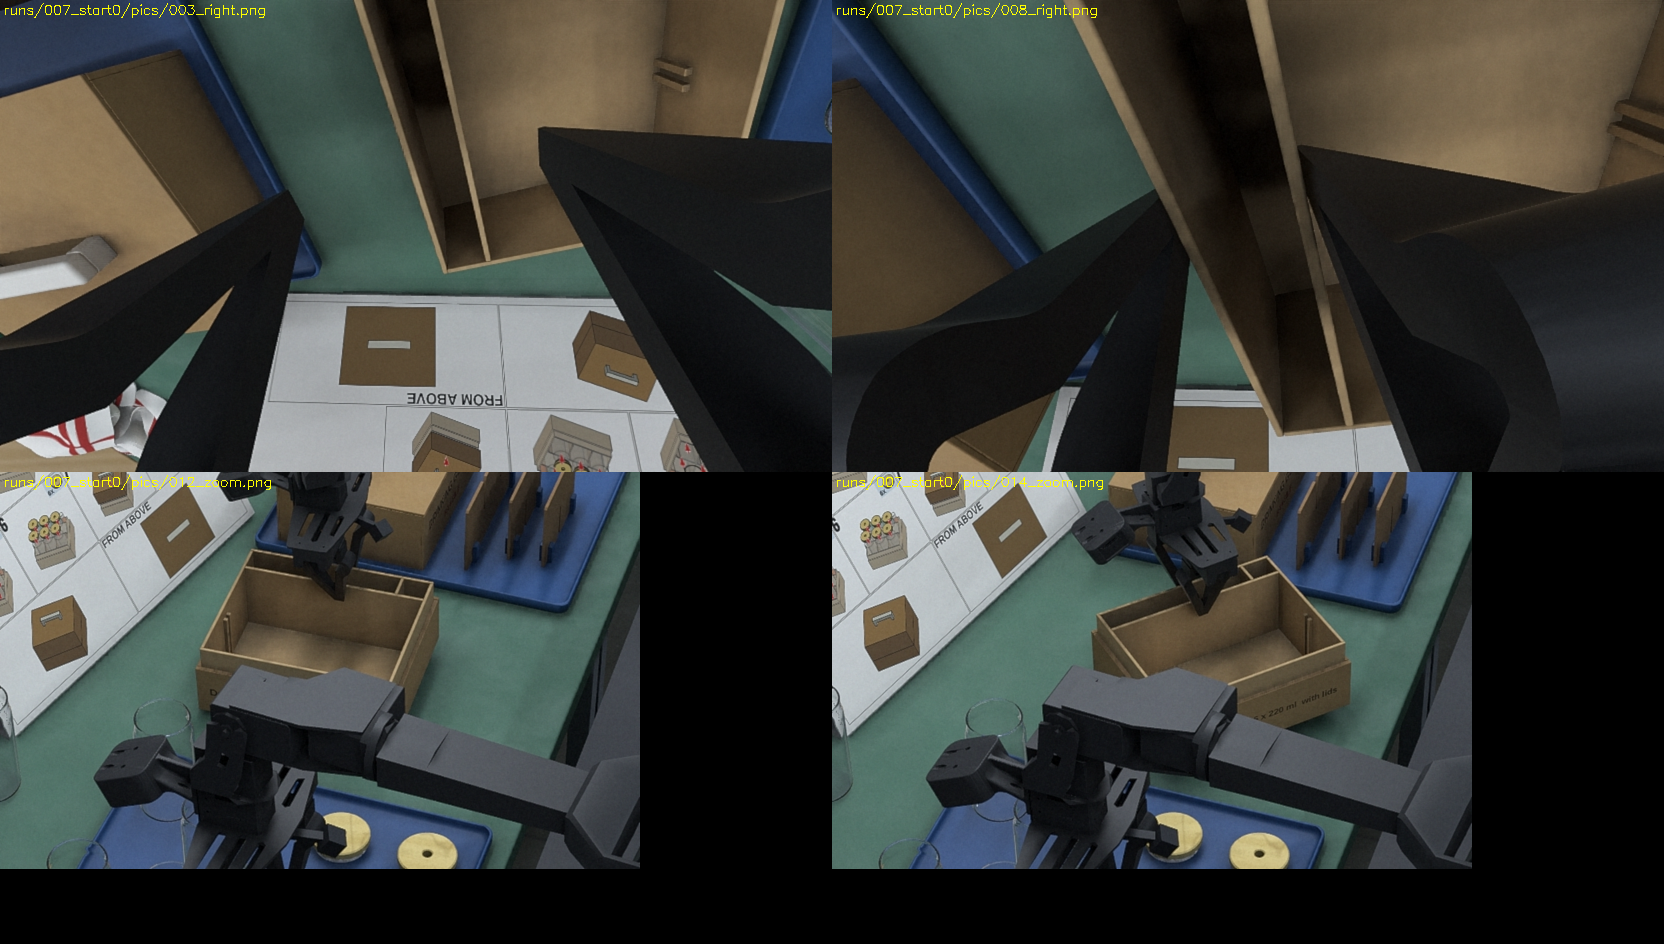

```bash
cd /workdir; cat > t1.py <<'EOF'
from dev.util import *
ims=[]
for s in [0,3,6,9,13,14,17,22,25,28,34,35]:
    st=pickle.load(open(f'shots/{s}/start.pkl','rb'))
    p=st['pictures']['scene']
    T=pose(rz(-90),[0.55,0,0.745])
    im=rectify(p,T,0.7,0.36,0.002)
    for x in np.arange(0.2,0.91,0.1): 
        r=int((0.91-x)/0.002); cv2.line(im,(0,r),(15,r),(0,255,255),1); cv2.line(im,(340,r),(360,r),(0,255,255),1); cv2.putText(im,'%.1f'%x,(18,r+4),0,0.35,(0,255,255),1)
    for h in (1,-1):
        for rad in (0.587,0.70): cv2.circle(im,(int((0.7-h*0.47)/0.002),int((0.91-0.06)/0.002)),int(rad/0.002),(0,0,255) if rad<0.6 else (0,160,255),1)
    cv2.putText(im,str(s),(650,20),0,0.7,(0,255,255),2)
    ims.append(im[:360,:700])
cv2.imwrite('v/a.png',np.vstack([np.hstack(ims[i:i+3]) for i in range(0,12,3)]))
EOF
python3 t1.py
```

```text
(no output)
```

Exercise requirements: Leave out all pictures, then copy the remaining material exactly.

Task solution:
```bash
cd /workdir; cat > t1.py <<'EOF'
from dev.util import *
ims=[]
for s in [0,3,6,9,13,14,17,22,25,28,34,35]:
    st=pickle.load(open(f'shots/{s}/start.pkl','rb'))
    p=st['pictures']['scene']
    T=pose(rz(-90),[0.55,0,0.745])
    im=rectify(p,T,0.7,0.36,0.002)
    for x in np.arange(0.2,0.91,0.1): 
        r=int((0.91-x)/0.002); cv2.line(im,(0,r),(15,r),(0,255,255),1); cv2.line(im,(340,r),(360,r),(0,255,255),1); cv2.putText(im,'%.1f'%x,(18,r+4),0,0.35,(0,255,255),1)
    for h in (1,-1):
        for rad in (0.587,0.70): cv2.circle(im,(int((0.7-h*0.47)/0.002),int((0.91-0.06)/0.002)),int(rad/0.002),(0,0,255) if rad<0.6 else (0,160,255),1)
    cv2.putText(im,str(s),(650,20),0,0.7,(0,255,255),2)
    ims.append(im[:360,:700])
cv2.imwrite('v/a.png',np.vstack([np.hstack(ims[i:i+3]) for i in range(0,12,3)]))
EOF
python3 t1.py
```

```text
(no output)
```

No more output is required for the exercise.